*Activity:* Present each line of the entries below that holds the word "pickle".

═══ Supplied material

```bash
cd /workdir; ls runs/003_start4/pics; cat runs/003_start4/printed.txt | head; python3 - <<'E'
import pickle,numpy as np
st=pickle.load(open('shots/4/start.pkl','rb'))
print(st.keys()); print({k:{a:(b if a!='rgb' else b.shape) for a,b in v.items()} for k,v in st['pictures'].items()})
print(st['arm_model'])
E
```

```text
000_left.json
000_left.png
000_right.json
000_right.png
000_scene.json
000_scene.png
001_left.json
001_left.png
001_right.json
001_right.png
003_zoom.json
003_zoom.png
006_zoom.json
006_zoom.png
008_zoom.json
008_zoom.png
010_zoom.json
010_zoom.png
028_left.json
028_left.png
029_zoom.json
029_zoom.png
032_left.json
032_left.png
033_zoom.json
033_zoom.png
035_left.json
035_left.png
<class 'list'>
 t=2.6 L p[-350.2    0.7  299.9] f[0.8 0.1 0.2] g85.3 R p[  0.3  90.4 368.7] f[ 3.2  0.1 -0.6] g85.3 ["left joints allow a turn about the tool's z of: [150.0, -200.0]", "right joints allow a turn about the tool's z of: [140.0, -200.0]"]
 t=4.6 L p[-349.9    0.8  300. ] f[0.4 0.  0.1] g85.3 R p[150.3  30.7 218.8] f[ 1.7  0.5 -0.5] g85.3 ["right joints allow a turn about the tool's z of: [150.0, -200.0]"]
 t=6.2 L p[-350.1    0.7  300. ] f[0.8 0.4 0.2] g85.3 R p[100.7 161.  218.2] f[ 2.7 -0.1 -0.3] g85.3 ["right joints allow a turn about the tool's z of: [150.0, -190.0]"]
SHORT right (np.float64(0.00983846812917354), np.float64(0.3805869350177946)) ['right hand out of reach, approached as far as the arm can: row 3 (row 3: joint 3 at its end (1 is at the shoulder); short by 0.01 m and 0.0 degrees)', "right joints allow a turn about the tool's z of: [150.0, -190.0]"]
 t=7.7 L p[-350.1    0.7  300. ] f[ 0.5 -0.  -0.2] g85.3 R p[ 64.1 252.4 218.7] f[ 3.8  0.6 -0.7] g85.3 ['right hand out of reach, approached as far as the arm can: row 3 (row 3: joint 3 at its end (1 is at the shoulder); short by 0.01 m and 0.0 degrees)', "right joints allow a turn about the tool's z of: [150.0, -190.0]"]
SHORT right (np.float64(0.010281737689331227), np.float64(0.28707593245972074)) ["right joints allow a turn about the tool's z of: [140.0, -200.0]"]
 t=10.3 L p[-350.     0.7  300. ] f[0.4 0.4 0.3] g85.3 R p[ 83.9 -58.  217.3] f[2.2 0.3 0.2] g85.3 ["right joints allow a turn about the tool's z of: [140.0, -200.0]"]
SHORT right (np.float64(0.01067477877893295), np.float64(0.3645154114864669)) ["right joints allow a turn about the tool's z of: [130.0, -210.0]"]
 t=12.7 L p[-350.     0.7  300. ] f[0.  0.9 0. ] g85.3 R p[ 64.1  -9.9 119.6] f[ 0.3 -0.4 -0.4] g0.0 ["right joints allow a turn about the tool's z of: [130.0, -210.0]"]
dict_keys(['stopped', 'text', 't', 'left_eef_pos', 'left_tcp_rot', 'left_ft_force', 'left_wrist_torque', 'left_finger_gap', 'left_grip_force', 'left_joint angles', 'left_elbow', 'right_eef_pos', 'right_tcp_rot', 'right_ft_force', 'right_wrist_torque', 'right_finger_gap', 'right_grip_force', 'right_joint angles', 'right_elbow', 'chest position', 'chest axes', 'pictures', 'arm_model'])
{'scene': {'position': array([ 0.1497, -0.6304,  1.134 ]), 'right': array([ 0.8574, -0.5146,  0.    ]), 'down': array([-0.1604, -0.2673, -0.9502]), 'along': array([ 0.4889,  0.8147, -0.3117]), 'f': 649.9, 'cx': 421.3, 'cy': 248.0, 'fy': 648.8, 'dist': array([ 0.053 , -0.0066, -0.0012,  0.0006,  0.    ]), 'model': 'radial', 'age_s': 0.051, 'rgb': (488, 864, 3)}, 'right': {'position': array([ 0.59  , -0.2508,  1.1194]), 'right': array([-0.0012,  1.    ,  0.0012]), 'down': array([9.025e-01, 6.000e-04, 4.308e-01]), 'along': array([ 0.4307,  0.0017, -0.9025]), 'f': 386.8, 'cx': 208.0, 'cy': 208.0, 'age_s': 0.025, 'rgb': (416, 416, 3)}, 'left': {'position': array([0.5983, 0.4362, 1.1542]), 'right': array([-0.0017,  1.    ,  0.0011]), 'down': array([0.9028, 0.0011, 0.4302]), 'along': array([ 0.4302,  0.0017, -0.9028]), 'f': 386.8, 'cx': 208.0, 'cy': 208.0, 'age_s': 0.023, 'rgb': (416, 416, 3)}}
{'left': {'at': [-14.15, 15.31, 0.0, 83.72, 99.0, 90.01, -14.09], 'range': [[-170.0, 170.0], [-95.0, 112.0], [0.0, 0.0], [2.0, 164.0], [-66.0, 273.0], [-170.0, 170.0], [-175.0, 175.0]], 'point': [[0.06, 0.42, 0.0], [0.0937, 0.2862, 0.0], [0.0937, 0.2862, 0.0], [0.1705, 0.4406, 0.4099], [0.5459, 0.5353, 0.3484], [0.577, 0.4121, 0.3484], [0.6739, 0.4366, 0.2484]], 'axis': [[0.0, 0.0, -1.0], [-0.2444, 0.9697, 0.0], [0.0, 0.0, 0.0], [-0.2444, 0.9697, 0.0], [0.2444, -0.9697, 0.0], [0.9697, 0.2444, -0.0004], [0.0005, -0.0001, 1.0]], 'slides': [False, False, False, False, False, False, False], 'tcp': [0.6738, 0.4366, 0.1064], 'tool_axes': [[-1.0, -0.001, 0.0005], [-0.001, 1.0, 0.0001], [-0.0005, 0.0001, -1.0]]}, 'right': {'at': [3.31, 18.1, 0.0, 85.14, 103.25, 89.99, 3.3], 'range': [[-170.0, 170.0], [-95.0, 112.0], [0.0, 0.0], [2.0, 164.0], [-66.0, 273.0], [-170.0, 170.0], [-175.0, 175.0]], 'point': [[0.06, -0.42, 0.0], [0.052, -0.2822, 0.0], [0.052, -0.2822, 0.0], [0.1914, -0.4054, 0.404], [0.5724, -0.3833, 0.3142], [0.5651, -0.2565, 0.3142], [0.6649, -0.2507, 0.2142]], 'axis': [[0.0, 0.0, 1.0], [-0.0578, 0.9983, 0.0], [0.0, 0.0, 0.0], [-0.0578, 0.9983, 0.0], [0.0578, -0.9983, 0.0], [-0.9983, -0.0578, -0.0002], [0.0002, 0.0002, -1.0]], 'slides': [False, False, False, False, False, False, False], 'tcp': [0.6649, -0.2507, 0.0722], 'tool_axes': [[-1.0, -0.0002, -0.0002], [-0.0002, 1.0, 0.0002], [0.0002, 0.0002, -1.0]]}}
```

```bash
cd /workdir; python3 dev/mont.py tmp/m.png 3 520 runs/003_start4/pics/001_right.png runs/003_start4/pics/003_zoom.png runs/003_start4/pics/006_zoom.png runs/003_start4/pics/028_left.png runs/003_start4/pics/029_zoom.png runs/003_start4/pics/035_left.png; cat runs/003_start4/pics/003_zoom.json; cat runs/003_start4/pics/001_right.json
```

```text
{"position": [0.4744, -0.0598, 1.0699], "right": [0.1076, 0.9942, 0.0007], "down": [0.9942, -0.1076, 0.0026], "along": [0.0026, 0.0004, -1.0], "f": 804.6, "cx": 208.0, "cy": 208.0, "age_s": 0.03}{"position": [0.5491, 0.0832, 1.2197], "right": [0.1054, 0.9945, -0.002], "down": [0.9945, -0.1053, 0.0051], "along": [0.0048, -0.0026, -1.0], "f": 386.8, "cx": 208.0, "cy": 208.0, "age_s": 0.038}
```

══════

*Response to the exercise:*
import pickle,numpy as np
st=pickle.load(open('shots/4/start.pkl','rb'))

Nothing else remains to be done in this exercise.